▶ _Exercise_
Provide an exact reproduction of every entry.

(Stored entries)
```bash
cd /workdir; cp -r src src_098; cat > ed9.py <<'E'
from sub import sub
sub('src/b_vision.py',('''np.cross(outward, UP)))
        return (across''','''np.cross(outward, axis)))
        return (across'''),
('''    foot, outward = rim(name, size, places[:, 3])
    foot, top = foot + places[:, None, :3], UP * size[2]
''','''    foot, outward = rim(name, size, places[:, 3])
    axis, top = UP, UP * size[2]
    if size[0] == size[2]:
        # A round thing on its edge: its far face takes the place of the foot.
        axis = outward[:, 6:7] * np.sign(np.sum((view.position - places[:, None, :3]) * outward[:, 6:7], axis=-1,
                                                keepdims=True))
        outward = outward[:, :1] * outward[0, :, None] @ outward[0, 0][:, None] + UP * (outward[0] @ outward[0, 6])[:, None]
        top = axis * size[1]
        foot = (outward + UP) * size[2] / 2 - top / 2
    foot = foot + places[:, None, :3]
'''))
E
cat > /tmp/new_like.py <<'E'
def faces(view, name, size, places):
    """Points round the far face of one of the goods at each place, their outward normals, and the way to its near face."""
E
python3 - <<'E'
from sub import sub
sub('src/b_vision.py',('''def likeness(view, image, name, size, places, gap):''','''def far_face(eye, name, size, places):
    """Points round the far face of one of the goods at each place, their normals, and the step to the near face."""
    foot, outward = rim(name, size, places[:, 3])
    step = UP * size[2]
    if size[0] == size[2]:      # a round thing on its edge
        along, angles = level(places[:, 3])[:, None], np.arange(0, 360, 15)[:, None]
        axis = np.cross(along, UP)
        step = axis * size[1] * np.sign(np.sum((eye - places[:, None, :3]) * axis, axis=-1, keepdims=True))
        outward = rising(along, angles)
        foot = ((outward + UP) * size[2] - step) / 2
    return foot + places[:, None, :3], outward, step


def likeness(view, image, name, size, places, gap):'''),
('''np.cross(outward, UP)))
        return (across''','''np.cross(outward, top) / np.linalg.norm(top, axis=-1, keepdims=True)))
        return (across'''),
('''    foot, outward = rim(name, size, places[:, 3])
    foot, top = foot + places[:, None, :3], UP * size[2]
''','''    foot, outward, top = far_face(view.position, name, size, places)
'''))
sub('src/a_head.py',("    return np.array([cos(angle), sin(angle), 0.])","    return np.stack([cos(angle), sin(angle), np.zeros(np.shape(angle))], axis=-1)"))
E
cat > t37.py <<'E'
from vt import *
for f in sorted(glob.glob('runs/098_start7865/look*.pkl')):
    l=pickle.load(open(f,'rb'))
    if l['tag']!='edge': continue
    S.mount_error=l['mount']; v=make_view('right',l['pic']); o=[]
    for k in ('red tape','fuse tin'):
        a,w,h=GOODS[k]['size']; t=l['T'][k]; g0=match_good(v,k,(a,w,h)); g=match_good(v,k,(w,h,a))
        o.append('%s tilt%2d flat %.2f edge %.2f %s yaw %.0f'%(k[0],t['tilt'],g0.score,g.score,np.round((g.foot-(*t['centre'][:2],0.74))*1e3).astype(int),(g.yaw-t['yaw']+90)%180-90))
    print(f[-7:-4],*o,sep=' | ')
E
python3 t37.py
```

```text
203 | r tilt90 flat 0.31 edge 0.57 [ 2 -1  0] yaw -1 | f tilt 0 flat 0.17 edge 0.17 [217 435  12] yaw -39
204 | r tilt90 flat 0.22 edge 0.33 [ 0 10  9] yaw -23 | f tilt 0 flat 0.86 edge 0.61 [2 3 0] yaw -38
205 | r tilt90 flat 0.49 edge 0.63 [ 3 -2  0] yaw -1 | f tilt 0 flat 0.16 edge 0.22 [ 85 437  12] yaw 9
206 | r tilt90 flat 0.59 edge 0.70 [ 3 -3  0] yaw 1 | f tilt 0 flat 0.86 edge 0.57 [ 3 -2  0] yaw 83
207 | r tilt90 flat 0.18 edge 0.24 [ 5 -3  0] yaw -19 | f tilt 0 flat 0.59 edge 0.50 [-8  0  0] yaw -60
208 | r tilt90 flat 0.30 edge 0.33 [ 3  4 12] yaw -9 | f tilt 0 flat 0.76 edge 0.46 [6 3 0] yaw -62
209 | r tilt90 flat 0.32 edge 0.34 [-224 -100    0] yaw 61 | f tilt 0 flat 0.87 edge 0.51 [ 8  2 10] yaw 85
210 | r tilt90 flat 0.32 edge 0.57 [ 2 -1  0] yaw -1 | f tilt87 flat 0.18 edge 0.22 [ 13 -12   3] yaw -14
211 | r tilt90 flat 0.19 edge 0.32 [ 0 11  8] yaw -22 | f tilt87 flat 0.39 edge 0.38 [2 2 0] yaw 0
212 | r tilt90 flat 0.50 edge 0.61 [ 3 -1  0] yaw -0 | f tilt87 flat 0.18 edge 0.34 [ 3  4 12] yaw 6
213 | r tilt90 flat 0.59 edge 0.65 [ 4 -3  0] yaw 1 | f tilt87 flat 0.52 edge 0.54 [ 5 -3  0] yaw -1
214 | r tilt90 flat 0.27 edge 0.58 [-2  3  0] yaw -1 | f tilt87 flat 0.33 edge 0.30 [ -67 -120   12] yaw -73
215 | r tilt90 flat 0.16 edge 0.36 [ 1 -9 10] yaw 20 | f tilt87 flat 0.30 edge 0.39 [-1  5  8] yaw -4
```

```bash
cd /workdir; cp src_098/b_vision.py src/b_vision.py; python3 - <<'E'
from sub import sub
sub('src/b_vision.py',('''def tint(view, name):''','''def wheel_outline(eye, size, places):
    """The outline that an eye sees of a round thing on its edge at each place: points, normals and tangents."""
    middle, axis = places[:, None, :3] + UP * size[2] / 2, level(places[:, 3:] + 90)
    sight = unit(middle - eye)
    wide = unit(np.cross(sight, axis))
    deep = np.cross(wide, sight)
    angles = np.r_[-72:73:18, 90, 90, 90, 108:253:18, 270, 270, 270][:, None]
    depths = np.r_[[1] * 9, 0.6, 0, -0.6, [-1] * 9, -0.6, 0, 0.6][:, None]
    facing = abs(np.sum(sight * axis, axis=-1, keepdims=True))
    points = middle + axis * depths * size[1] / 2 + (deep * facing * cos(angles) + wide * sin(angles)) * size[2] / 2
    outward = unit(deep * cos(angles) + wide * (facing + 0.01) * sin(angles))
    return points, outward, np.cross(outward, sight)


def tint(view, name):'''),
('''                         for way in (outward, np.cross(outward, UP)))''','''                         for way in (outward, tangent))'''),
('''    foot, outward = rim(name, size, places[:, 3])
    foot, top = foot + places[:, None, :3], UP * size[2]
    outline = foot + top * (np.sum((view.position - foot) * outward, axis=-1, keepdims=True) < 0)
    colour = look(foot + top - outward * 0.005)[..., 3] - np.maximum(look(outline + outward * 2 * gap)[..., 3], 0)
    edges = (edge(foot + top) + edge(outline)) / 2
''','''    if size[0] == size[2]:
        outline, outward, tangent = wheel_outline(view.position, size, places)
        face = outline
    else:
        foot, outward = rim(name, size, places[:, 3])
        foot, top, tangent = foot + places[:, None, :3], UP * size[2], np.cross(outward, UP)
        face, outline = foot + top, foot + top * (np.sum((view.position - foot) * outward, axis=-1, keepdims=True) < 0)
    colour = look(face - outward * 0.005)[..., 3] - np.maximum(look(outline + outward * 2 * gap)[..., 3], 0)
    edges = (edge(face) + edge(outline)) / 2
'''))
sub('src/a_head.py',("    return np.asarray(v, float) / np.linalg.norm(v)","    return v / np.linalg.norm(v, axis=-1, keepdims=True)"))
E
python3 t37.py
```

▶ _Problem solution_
```bash
cd /workdir; cp -r src src_098; cat > ed9.py <<'E'
from sub import sub
sub('src/b_vision.py',('''np.cross(outward, UP)))
        return (across''','''np.cross(outward, axis)))
        return (across'''),
('''    foot, outward = rim(name, size, places[:, 3])
    foot, top = foot + places[:, None, :3], UP * size[2]
''','''    foot, outward = rim(name, size, places[:, 3])
    axis, top = UP, UP * size[2]
    if size[0] == size[2]:
        # A round thing on its edge: its far face takes the place of the foot.
        axis = outward[:, 6:7] * np.sign(np.sum((view.position - places[:, None, :3]) * outward[:, 6:7], axis=-1,
                                                keepdims=True))
        outward = outward[:, :1] * outward[0, :, None] @ outward[0, 0][:, None] + UP * (outward[0] @ outward[0, 6])[:, None]
        top = axis * size[1]
        foot = (outward + UP) * size[2] / 2 - top / 2
    foot = foot + places[:, None, :3]
'''))
E
cat > /tmp/new_like.py <<'E'
def faces(view, name, size, places):
    """Points round the far face of one of the goods at each place, their outward normals, and the way to its near face."""
E
python3 - <<'E'
from sub import sub
sub('src/b_vision.py',('''def likeness(view, image, name, size, places, gap):''','''def far_face(eye, name, size, places):
    """Points round the far face of one of the goods at each place, their normals, and the step to the near face."""
    foot, outward = rim(name, size, places[:, 3])
    step = UP * size[2]
    if size[0] == size[2]:      # a round thing on its edge
        along, angles = level(places[:, 3])[:, None], np.arange(0, 360, 15)[:, None]
        axis = np.cross(along, UP)
        step = axis * size[1] * np.sign(np.sum((eye - places[:, None, :3]) * axis, axis=-1, keepdims=True))
        outward = rising(along, angles)
        foot = ((outward + UP) * size[2] - step) / 2
    return foot + places[:, None, :3], outward, step


def likeness(view, image, name, size, places, gap):'''),
('''np.cross(outward, UP)))
        return (across''','''np.cross(outward, top) / np.linalg.norm(top, axis=-1, keepdims=True)))
        return (across'''),
('''    foot, outward = rim(name, size, places[:, 3])
    foot, top = foot + places[:, None, :3], UP * size[2]
''','''    foot, outward, top = far_face(view.position, name, size, places)
'''))
sub('src/a_head.py',("    return np.array([cos(angle), sin(angle), 0.])","    return np.stack([cos(angle), sin(angle), np.zeros(np.shape(angle))], axis=-1)"))
E
cat > t37.py <<'E'
from vt import *
for f in sorted(glob.glob('runs/098_start7865/look*.pkl')):
    l=pickle.load(open(f,'rb'))
    if l['tag']!='edge': continue
    S.mount_error=l['mount']; v=make_view('right',l['pic']); o=[]
    for k in ('red tape','fuse tin'):
        a,w,h=GOODS[k]['size']; t=l['T'][k]; g0=match_good(v,k,(a,w,h)); g=match_good(v,k,(w,h,a))
        o.append('%s tilt%2d flat %.2f edge %.2f %s yaw %.0f'%(k[0],t['tilt'],g0.score,g.score,np.round((g.foot-(*t['centre'][:2],0.74))*1e3).astype(int),(g.yaw-t['yaw']+90)%180-90))
    print(f[-7:-4],*o,sep=' | ')
E
python3 t37.py
```

```text
203 | r tilt90 flat 0.31 edge 0.57 [ 2 -1  0] yaw -1 | f tilt 0 flat 0.17 edge 0.17 [217 435  12] yaw -39
204 | r tilt90 flat 0.22 edge 0.33 [ 0 10  9] yaw -23 | f tilt 0 flat 0.86 edge 0.61 [2 3 0] yaw -38
205 | r tilt90 flat 0.49 edge 0.63 [ 3 -2  0] yaw -1 | f tilt 0 flat 0.16 edge 0.22 [ 85 437  12] yaw 9
206 | r tilt90 flat 0.59 edge 0.70 [ 3 -3  0] yaw 1 | f tilt 0 flat 0.86 edge 0.57 [ 3 -2  0] yaw 83
207 | r tilt90 flat 0.18 edge 0.24 [ 5 -3  0] yaw -19 | f tilt 0 flat 0.59 edge 0.50 [-8  0  0] yaw -60
208 | r tilt90 flat 0.30 edge 0.33 [ 3  4 12] yaw -9 | f tilt 0 flat 0.76 edge 0.46 [6 3 0] yaw -62
209 | r tilt90 flat 0.32 edge 0.34 [-224 -100    0] yaw 61 | f tilt 0 flat 0.87 edge 0.51 [ 8  2 10] yaw 85
210 | r tilt90 flat 0.32 edge 0.57 [ 2 -1  0] yaw -1 | f tilt87 flat 0.18 edge 0.22 [ 13 -12   3] yaw -14
211 | r tilt90 flat 0.19 edge 0.32 [ 0 11  8] yaw -22 | f tilt87 flat 0.39 edge 0.38 [2 2 0] yaw 0
212 | r tilt90 flat 0.50 edge 0.61 [ 3 -1  0] yaw -0 | f tilt87 flat 0.18 edge 0.34 [ 3  4 12] yaw 6
213 | r tilt90 flat 0.59 edge 0.65 [ 4 -3  0] yaw 1 | f tilt87 flat 0.52 edge 0.54 [ 5 -3  0] yaw -1
214 | r tilt90 flat 0.27 edge 0.58 [-2  3  0] yaw -1 | f tilt87 flat 0.33 edge 0.30 [ -67 -120   12] yaw -73
215 | r tilt90 flat 0.16 edge 0.36 [ 1 -9 10] yaw 20 | f tilt87 flat 0.30 edge 0.39 [-1  5  8] yaw -4
```

```bash
cd /workdir; cp src_098/b_vision.py src/b_vision.py; python3 - <<'E'
from sub import sub
sub('src/b_vision.py',('''def tint(view, name):''','''def wheel_outline(eye, size, places):
    """The outline that an eye sees of a round thing on its edge at each place: points, normals and tangents."""
    middle, axis = places[:, None, :3] + UP * size[2] / 2, level(places[:, 3:] + 90)
    sight = unit(middle - eye)
    wide = unit(np.cross(sight, axis))
    deep = np.cross(wide, sight)
    angles = np.r_[-72:73:18, 90, 90, 90, 108:253:18, 270, 270, 270][:, None]
    depths = np.r_[[1] * 9, 0.6, 0, -0.6, [-1] * 9, -0.6, 0, 0.6][:, None]
    facing = abs(np.sum(sight * axis, axis=-1, keepdims=True))
    points = middle + axis * depths * size[1] / 2 + (deep * facing * cos(angles) + wide * sin(angles)) * size[2] / 2
    outward = unit(deep * cos(angles) + wide * (facing + 0.01) * sin(angles))
    return points, outward, np.cross(outward, sight)


def tint(view, name):'''),
('''                         for way in (outward, np.cross(outward, UP)))''','''                         for way in (outward, tangent))'''),
('''    foot, outward = rim(name, size, places[:, 3])
    foot, top = foot + places[:, None, :3], UP * size[2]
    outline = foot + top * (np.sum((view.position - foot) * outward, axis=-1, keepdims=True) < 0)
    colour = look(foot + top - outward * 0.005)[..., 3] - np.maximum(look(outline + outward * 2 * gap)[..., 3], 0)
    edges = (edge(foot + top) + edge(outline)) / 2
''','''    if size[0] == size[2]:
        outline, outward, tangent = wheel_outline(view.position, size, places)
        face = outline
    else:
        foot, outward = rim(name, size, places[:, 3])
        foot, top, tangent = foot + places[:, None, :3], UP * size[2], np.cross(outward, UP)
        face, outline = foot + top, foot + top * (np.sum((view.position - foot) * outward, axis=-1, keepdims=True) < 0)
    colour = look(face - outward * 0.005)[..., 3] - np.maximum(look(outline + outward * 2 * gap)[..., 3], 0)
    edges = (edge(face) + edge(outline)) / 2
'''))
sub('src/a_head.py',("    return np.asarray(v, float) / np.linalg.norm(v)","    return v / np.linalg.norm(v, axis=-1, keepdims=True)"))
E
python3 t37.py
```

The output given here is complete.